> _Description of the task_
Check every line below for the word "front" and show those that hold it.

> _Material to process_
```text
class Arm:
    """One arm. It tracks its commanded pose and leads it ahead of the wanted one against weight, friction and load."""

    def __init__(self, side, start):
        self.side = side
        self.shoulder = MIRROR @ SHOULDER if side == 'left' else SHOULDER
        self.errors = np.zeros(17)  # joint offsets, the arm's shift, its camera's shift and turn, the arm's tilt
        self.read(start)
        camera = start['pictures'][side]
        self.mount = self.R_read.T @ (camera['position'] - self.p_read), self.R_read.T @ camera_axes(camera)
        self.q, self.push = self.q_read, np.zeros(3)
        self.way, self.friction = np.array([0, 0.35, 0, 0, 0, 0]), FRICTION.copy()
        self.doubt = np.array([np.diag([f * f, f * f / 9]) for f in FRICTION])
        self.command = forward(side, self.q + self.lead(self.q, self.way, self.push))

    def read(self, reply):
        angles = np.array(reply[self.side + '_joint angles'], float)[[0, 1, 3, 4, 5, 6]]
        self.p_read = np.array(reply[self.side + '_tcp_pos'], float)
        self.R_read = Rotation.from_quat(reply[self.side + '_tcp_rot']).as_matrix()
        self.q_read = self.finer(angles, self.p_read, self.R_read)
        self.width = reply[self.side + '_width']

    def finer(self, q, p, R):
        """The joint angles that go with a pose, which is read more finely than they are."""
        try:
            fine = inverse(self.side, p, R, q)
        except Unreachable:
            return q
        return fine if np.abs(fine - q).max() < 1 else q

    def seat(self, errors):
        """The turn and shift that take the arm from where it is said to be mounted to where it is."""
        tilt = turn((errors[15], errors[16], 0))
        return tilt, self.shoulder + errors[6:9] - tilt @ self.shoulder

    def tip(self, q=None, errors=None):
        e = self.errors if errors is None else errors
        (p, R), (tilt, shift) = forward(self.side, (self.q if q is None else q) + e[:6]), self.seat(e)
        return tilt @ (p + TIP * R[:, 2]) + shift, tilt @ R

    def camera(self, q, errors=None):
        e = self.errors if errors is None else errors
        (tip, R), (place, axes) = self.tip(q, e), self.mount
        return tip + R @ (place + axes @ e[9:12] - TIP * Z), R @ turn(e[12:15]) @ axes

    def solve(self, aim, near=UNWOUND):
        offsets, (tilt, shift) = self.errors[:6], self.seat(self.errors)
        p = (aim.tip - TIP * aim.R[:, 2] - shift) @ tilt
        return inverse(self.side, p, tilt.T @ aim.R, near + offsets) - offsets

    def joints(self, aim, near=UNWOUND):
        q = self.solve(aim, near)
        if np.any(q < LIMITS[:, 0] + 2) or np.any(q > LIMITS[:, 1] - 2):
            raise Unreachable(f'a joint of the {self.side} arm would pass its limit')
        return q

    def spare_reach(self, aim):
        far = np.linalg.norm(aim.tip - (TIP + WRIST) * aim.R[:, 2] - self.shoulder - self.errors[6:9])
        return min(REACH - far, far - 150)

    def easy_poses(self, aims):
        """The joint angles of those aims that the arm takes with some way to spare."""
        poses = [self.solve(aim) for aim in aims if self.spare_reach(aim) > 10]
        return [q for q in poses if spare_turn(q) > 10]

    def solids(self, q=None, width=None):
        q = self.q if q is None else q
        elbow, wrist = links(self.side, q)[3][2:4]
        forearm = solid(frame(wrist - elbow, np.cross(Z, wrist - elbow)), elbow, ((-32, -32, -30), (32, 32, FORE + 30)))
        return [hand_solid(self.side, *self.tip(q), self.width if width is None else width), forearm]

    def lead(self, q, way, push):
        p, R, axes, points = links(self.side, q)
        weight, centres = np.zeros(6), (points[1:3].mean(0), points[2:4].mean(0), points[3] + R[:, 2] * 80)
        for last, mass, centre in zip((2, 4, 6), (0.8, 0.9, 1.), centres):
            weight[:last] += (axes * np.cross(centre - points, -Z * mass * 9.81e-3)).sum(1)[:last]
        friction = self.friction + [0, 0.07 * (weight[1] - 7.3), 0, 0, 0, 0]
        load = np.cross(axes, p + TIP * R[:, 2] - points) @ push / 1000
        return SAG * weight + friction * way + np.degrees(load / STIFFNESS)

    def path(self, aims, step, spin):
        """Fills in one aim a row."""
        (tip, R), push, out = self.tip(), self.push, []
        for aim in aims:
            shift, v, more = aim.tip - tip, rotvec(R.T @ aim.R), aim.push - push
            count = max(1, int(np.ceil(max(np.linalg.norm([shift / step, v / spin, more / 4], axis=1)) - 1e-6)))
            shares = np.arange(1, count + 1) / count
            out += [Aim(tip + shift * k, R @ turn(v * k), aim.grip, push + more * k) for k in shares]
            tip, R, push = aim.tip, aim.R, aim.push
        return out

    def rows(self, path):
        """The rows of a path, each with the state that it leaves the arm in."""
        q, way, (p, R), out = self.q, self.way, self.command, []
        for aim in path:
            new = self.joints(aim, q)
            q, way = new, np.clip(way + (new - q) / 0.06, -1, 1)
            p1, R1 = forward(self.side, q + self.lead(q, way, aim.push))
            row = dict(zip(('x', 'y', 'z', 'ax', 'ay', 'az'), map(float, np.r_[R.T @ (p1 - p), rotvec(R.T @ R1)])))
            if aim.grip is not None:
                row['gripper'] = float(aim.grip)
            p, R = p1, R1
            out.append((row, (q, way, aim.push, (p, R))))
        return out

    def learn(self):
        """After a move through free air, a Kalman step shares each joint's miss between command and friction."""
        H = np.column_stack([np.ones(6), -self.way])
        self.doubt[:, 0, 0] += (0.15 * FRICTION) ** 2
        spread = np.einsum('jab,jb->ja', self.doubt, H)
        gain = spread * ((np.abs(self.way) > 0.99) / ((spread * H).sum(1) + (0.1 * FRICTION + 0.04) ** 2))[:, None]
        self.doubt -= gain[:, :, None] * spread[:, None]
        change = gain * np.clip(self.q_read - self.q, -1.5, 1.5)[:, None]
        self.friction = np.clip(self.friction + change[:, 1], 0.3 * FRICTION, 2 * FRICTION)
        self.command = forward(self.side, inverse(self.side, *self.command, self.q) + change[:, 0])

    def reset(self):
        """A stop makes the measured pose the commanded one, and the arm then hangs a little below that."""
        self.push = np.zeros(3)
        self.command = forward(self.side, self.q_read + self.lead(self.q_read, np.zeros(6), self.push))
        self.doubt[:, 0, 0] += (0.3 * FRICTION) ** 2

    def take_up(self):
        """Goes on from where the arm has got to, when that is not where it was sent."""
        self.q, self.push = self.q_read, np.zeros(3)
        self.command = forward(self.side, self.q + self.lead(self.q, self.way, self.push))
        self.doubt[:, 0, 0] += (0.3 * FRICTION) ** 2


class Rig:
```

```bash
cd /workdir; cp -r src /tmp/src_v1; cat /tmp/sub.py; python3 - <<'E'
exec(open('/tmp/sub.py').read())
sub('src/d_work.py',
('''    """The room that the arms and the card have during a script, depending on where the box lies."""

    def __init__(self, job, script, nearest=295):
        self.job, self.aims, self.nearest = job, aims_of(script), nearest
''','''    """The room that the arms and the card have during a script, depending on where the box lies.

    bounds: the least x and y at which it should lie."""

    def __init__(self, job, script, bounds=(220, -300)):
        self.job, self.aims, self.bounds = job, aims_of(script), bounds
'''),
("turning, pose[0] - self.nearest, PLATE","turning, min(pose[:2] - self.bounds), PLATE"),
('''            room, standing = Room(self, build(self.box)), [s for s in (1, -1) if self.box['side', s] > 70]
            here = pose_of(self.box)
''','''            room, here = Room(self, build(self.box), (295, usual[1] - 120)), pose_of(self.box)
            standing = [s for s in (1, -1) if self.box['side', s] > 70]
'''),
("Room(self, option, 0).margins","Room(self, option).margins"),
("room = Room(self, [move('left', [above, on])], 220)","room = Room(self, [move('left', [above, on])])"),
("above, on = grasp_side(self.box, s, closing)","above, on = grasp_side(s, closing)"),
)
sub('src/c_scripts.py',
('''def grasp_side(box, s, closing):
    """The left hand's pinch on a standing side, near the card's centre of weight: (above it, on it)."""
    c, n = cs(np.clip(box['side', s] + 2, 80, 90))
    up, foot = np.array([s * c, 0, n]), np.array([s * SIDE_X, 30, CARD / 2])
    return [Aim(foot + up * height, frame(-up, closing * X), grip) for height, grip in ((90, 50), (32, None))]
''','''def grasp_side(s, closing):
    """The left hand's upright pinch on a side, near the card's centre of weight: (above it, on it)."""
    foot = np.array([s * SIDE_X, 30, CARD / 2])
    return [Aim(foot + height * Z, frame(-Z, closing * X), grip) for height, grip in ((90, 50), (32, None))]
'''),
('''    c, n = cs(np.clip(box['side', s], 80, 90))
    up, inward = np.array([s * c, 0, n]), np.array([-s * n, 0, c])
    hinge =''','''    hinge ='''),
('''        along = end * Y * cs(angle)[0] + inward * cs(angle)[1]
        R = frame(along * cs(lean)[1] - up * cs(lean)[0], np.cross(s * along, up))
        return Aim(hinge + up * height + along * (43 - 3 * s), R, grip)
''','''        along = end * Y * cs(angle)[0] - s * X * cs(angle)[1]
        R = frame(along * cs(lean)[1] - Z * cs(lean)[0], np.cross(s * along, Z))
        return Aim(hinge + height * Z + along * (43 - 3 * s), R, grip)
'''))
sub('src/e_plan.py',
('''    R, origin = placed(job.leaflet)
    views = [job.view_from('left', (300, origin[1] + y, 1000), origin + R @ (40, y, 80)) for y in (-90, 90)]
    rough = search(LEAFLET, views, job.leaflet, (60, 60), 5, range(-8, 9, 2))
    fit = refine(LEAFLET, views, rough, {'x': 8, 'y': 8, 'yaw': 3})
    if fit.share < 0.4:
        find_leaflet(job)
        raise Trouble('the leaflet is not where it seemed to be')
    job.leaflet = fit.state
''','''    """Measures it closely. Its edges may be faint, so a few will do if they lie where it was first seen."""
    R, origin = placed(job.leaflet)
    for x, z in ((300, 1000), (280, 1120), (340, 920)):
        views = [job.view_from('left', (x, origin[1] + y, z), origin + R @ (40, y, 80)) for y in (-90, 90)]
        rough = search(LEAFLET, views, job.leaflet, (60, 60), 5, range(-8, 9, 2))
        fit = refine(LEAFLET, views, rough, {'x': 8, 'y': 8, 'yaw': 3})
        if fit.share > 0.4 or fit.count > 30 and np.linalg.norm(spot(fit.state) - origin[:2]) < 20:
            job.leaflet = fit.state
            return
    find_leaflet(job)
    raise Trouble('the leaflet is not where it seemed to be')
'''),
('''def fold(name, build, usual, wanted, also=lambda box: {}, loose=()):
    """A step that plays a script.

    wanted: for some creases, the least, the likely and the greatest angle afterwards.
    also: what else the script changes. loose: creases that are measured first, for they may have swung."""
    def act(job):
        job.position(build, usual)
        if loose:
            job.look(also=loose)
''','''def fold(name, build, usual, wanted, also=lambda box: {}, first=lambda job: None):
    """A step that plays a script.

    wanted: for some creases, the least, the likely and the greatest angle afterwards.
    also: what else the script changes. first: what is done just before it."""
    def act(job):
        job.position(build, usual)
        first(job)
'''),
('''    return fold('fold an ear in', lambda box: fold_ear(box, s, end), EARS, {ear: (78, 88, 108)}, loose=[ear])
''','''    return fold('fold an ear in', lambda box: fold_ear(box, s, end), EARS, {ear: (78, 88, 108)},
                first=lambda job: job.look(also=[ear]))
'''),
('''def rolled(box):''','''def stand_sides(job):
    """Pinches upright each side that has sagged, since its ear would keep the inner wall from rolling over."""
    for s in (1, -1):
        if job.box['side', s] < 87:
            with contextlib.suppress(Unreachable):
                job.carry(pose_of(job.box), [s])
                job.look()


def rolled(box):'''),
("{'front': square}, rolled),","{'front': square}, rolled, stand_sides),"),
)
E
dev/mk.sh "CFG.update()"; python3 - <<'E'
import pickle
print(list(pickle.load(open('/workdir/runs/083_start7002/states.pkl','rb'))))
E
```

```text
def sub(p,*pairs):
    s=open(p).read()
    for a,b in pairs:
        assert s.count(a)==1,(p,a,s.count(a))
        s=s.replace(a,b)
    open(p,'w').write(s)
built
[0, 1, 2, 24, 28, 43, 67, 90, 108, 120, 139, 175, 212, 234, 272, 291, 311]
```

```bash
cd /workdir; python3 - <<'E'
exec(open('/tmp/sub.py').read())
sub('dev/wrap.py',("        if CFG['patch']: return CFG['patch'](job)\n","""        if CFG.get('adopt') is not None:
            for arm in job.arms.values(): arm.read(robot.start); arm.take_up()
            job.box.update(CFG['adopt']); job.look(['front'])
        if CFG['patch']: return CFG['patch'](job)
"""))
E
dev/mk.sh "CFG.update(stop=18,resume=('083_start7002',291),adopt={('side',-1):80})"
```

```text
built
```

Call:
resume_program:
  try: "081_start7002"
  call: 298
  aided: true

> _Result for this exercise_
("{'front': square}, rolled),","{'front': square}, rolled, stand_sides),"),
            job.box.update(CFG['adopt']); job.look(['front'])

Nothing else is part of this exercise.